La considerazione del profilo storico di alcune tirannidi (Corinto, Sicione, e più avanti Atene, Samo) renderà più evidenti sia i problemi già enunciati sia quelli che ci accingiamo ad affrontare in chiusura.

La via che conduce al porto Lecheo, da Corinto.

La via che conduce al porto Lecheo, da Corinto.

A instaurare la tirannide a Corinto, la città dell’Istmo, privando del potere politico l’aristocrazia assai esclusiva dei Bacchiadi, è Cipselo, il figlio di Labda, una donna zoppa dello stesso clan dei Bacchiadi, e di un uomo di nome Eezione (< aetós = “aquila”), del dēmos di Petra: che dēmos sia indicazione di luogo, o di ceto sociale, esso lega al territorio, assai più che al mare, le origini di Eezione. Si pone semmai, proprio per gli aristocratici Bacchiadi, il problema del loro rapporto col mare e col commercio, cioè con i traffici che si svolgono attraverso il territorio di Corinto e attraverso l’Istmo, sia in direzione longitudinale (tra Peloponneso e Grecia “continentale”) sia in direzione trasversale (tra Mar Egeo e Golfo Corinzio, e regioni ulteriori). Erodoto riporta tre oracoli, nel suo ampio resoconto dell’origine della tirannide a Corinto (un racconto di segno fondamentalmente negativo, essendo incluso nel discorso pronunciato dal corinzio Socle circa il 506 a.C., contro l’ipotesi spartana di restaurare ad Atene l’abbattuta tirannide di Ippia: un grande exemplum storico-politico, dunque).
Il primo degli oracoli, in ordine di tempo, rilasciati ai Bacchiadi (V 92 β 3) annunciava, con tono ostile verso il nascituro Cipselo, che un’aquila (aetós) avrebbe partorito «un forte e crudele leone, che avrebbe abbattuto molti». Gli altri due erano assai più favorevoli ad Eezione e a Cipselo.
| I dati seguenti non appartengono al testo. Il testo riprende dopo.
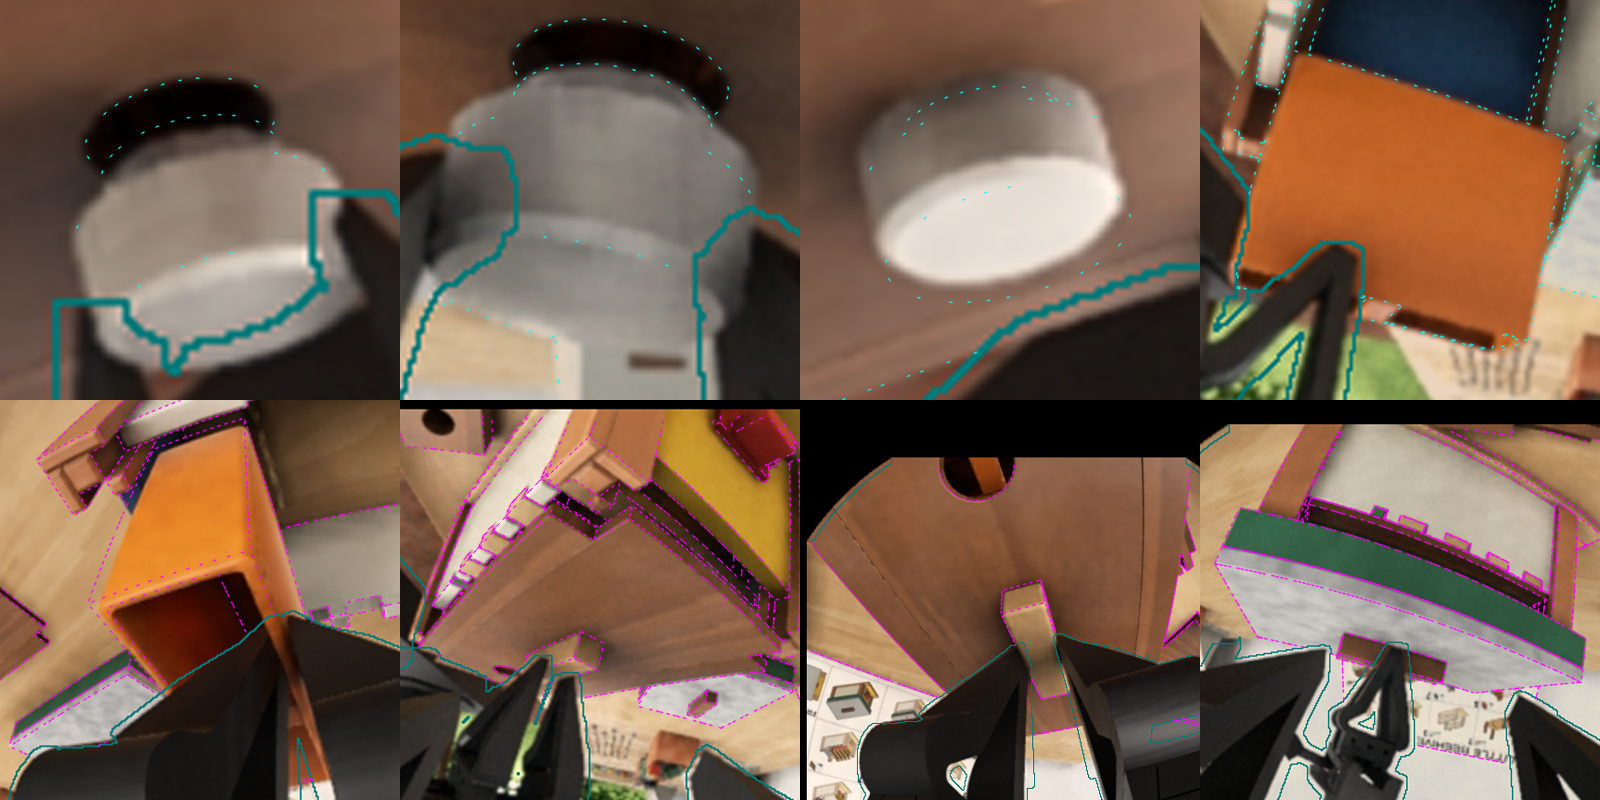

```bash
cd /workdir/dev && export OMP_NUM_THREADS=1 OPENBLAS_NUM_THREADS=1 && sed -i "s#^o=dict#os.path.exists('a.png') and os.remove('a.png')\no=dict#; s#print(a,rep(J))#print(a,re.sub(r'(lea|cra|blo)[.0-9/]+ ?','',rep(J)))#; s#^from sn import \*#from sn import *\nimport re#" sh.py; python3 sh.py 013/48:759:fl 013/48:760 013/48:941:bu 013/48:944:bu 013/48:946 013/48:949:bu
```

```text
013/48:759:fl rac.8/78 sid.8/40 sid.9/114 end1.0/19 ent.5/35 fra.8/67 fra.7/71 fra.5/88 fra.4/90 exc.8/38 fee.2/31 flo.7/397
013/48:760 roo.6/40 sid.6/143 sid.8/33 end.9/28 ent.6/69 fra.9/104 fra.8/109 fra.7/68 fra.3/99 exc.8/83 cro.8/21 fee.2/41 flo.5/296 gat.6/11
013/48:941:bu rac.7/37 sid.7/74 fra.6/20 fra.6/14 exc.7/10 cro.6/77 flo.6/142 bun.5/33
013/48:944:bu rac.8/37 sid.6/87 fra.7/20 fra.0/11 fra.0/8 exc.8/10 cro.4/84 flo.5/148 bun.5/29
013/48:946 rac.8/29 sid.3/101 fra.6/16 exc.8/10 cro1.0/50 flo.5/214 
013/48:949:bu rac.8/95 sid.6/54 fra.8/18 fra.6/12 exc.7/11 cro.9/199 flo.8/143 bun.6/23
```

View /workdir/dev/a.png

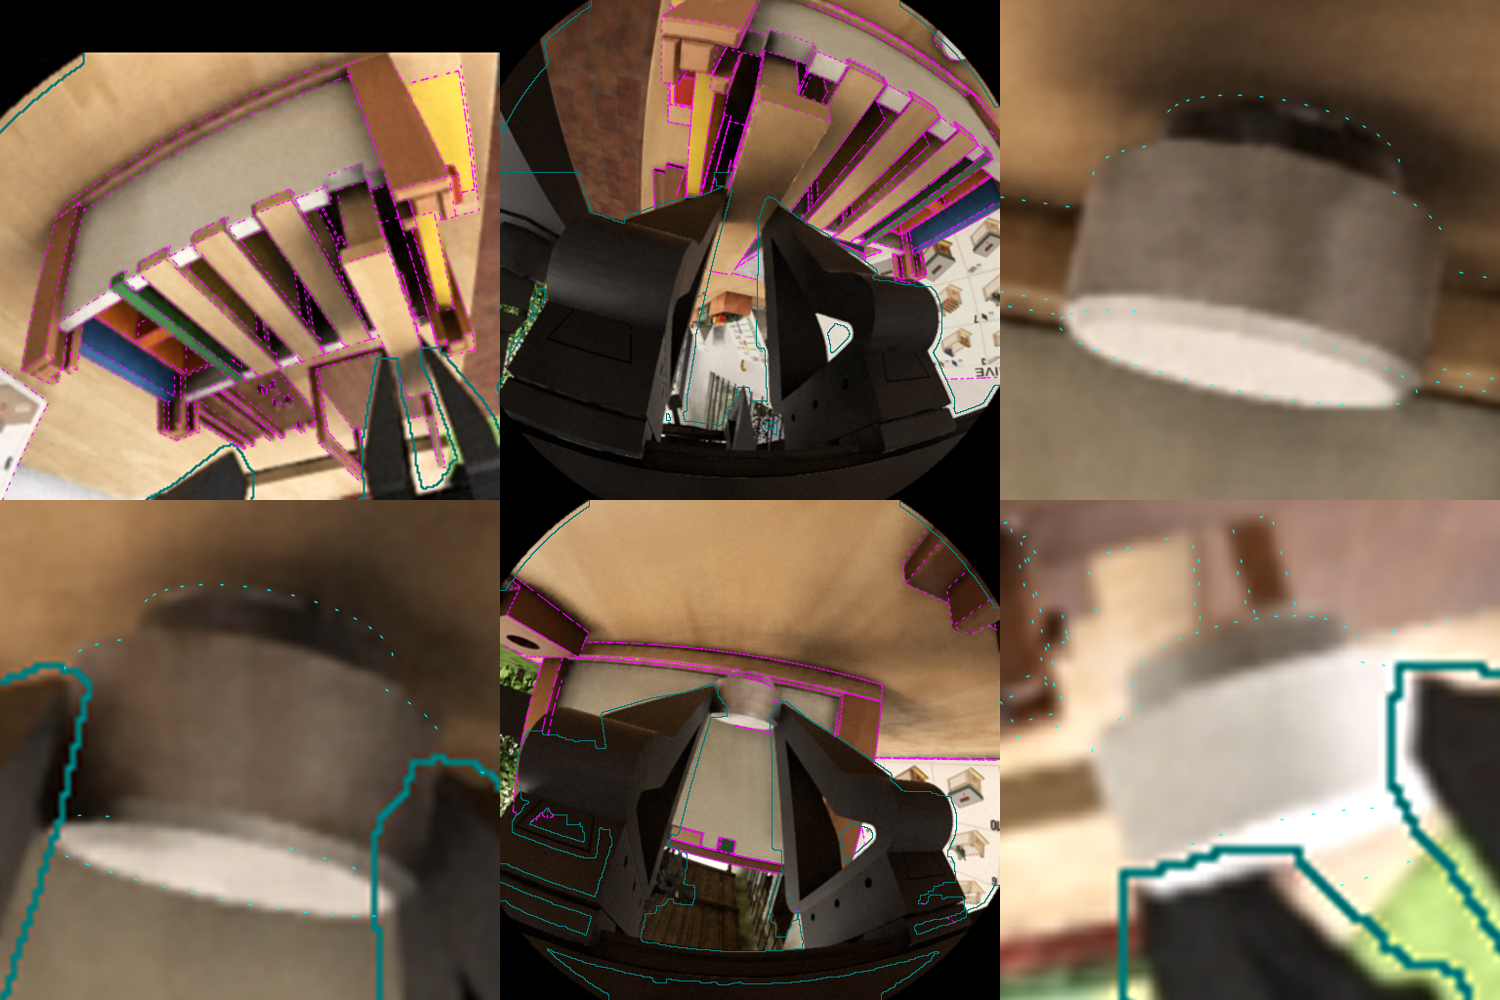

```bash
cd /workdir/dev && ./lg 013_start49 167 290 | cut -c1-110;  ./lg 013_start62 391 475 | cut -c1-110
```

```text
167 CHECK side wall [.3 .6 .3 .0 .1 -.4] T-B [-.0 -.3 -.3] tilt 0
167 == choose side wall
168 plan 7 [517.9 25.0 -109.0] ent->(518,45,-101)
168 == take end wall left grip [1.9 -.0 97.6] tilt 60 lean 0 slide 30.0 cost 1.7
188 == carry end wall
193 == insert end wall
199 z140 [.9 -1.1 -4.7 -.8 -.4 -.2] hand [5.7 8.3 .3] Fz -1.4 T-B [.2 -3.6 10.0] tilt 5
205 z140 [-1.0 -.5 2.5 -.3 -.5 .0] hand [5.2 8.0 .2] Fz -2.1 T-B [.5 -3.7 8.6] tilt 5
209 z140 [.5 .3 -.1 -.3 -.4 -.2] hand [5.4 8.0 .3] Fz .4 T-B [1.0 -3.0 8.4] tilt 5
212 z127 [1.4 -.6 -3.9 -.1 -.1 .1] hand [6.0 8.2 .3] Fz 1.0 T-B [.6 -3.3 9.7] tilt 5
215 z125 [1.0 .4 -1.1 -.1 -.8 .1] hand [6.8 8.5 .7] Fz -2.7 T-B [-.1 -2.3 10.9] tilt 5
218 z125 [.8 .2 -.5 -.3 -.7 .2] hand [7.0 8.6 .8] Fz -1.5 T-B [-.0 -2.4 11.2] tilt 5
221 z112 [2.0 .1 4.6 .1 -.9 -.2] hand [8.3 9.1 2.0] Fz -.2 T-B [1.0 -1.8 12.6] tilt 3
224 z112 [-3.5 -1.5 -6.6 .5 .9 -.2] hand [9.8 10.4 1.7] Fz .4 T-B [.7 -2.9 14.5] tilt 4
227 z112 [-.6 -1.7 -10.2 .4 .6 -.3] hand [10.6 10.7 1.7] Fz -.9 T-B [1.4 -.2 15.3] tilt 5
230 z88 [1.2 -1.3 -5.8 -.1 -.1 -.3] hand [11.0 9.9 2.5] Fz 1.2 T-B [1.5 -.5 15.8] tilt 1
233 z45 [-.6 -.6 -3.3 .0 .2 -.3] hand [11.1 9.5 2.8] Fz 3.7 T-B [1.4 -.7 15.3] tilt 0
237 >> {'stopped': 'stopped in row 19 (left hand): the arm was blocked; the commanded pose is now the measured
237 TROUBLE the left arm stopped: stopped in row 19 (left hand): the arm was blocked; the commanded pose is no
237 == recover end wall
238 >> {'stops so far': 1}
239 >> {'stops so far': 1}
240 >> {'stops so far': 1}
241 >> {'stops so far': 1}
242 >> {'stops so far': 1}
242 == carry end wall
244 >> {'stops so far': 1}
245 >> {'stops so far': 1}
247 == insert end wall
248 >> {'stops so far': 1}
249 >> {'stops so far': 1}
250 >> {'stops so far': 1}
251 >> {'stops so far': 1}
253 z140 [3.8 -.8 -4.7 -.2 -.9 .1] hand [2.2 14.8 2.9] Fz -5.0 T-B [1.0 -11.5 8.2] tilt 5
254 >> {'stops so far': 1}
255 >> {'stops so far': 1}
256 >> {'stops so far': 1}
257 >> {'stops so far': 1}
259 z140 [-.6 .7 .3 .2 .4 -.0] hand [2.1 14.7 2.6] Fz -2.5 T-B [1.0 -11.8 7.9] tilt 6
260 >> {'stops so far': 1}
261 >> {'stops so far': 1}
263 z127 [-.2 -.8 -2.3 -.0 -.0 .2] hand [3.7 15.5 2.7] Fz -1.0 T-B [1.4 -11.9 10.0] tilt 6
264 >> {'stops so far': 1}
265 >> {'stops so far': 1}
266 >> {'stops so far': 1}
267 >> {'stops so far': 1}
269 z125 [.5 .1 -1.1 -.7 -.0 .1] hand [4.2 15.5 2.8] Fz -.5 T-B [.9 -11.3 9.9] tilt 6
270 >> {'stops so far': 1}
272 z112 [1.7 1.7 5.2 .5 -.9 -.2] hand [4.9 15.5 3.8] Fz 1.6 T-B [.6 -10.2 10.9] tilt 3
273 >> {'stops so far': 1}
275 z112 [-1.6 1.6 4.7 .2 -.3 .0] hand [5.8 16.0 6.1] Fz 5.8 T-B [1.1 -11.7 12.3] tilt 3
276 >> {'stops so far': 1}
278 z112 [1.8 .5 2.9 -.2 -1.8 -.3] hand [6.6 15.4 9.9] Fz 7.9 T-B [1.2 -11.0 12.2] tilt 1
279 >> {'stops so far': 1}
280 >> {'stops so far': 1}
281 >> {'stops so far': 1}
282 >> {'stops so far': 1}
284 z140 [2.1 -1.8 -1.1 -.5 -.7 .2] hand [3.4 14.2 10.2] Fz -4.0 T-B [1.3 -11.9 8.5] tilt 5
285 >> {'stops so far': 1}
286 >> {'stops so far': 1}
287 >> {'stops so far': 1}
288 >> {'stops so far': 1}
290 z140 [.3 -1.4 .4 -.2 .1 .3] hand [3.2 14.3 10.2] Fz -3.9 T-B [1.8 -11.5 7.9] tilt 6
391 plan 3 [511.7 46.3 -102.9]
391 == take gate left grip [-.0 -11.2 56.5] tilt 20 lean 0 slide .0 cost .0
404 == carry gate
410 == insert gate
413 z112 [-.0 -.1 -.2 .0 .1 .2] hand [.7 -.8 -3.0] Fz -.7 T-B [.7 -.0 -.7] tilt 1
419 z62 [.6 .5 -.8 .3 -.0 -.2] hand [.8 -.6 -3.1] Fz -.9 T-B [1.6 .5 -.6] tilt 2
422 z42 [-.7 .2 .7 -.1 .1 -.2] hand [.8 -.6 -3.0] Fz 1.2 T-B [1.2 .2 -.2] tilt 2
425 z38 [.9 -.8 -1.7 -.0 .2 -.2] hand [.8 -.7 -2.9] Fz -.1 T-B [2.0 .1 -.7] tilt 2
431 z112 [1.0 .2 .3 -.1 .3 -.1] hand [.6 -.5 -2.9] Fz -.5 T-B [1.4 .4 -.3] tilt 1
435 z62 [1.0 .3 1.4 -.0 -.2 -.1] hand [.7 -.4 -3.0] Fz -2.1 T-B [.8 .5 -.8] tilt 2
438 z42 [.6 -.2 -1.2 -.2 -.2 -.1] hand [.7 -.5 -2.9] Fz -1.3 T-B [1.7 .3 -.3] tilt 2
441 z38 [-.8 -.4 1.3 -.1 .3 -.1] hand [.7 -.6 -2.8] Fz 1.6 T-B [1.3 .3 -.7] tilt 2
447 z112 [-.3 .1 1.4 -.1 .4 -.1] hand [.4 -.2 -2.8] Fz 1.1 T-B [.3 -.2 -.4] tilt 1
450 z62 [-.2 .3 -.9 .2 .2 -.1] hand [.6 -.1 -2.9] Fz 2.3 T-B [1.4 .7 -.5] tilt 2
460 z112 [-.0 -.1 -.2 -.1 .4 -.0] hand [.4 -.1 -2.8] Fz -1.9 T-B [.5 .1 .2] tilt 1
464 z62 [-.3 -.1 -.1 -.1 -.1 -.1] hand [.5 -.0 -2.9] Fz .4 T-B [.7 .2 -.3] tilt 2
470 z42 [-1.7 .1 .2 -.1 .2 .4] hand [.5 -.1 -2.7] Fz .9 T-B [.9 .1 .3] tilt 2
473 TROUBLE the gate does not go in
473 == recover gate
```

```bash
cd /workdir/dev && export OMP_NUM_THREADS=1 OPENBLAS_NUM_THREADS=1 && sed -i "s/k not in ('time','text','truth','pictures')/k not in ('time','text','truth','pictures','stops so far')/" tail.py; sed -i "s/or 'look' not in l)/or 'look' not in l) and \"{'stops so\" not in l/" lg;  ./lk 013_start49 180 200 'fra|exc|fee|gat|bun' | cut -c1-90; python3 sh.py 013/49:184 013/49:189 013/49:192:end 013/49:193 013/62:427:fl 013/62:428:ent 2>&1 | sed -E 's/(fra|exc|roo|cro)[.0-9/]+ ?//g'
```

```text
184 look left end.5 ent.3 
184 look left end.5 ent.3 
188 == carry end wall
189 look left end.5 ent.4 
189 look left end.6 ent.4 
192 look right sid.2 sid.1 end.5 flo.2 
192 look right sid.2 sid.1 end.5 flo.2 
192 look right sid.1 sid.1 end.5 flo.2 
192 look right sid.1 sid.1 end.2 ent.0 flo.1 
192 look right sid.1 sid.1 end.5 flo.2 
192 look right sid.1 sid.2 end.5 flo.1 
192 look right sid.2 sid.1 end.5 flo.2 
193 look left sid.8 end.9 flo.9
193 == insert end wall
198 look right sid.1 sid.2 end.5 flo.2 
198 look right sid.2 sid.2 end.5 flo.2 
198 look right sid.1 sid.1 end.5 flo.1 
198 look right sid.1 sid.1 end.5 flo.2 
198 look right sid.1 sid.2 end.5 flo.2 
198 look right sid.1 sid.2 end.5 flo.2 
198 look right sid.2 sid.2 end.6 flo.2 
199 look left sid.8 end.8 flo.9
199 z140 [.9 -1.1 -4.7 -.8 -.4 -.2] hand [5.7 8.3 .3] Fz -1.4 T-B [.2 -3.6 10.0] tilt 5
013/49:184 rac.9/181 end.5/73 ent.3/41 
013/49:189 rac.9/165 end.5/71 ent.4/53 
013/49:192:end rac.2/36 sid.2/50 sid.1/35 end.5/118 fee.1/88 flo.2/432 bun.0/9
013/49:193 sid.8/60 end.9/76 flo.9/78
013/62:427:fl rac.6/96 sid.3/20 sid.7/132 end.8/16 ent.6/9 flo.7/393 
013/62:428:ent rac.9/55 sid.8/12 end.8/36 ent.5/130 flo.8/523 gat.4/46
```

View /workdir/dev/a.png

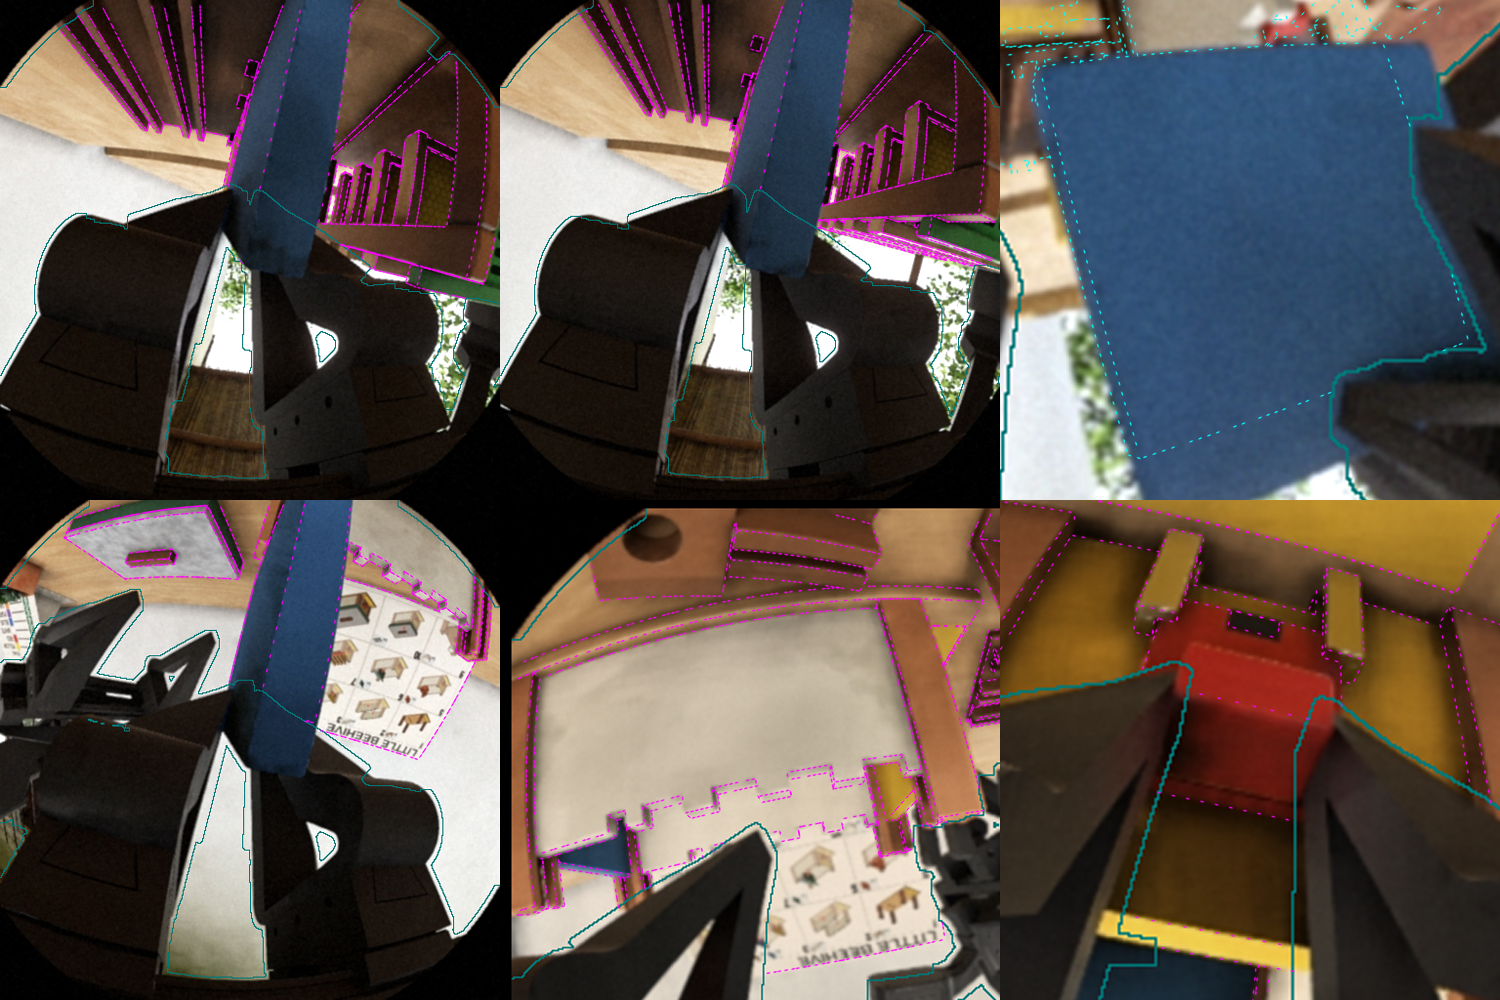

Quest’ultimo veniva paragonato (V 92 β 2) ad un macigno che, rotolando dall’alto, sarebbe piombato addosso ad ándres moúnarchoi (= “uomini tiranni”) ed avrebbe punito (o meglio «livellato») Corinto. L’altro oracolo (V 92 ε 2) esaltava la felicità di Cipselo visitatore del santuario delfico e prometteva a lui e ai suoi figli, ma non alla generazione dei nipoti, il regno sull’illustre Corinto. Sorti forse solo durante, o addirittura dopo, la tirannide dei Cipselidi, questi oracoli riflettono complessivamente una valutazione positiva di Cipselo. Interessante il fatto che ai Bacchiadi venga riservata quella qualifica di “monarchi”, cioè “tiranni”, che altrimenti sembrerebbe più idonea a qualificare il regime dei Cipselidi (Cipselo sembra invece valere come un autentico basileús, al confronto con i Bacchiadi).
Un riflesso è nel passo di Strabone (VIII C. 378) in cui la storia arcaica di Corinto, opulenta in virtù dl controllo delll’Istmo, è così rappresentata dal geografo: «i Bacchiadi, che furono tiranni, e numerosi e di stirpe nobile, detennero il potere per circa duecento anni e sfruttarono tranquillamente l’empórion; abbattutili, Cipselo prese la tirannide per sé, e la sua casa rimase fino alla terza generazione…». Cipselo, che nel racconto erodoteo è meno crudele del figlio Periandro, ma pur si macchia di delitti («perseguitò molti Corinzi, molti privò delle ricchezze, moltissimi della vita», V 92 ε 2), diventa invece un personaggio nettamente positivo al confronto col figlio nella letteratura del IV secolo a.C., cioè sia nella probabile fonte (Eforo) di Nicolao di Damasco, sia nello stesso Aristotele. L’opposizione tra padre e figlio – o persino tra una prima e una seconda fase del governo del padre – , perciò l’idea di un peggioramento progressivo del regime quanto a rapporti con l’aristocrazia, verso una forma più chiaramente tirannica, è così comune a tutta la tradizione. In Erodoto gli aspetti negativi sono ben presenti anche per Cipselo; Nicolao invece parla di un Cipselo valoroso, moderato, generoso verso il popolo, mite giudice nella sua qualità di polemarco, giusto nemico dei Bacchiadi, dei quali uno uccide e gli altri induce all’esilio a Corcira. Forse l’ostilità del giudizio erodoteo riflette troppo da vicino lo scopo del discorso di Socle (una requisitoria contro i mali della tirannide), per essere preso come una disinteressata testimonianza sul giudizio corrente su Cipselo; benché presenti alcuni inequivocabili tratti retorici e forse taluni anacronismi, il ritratto di Nicolao può dunque essere più vicino all’idea corrente su Cipselo e forse alla verità storica.

Ctesila, Busto di Periandro di Corinto. Marmo, copia romana da un originale greco del IV secolo a.C. Musei Vaticani, Roma.

Ctesila, Busto di Periandro di Corinto. Marmo, copia romana da un originale greco del IV secolo a.C. Musei Vaticani, Roma.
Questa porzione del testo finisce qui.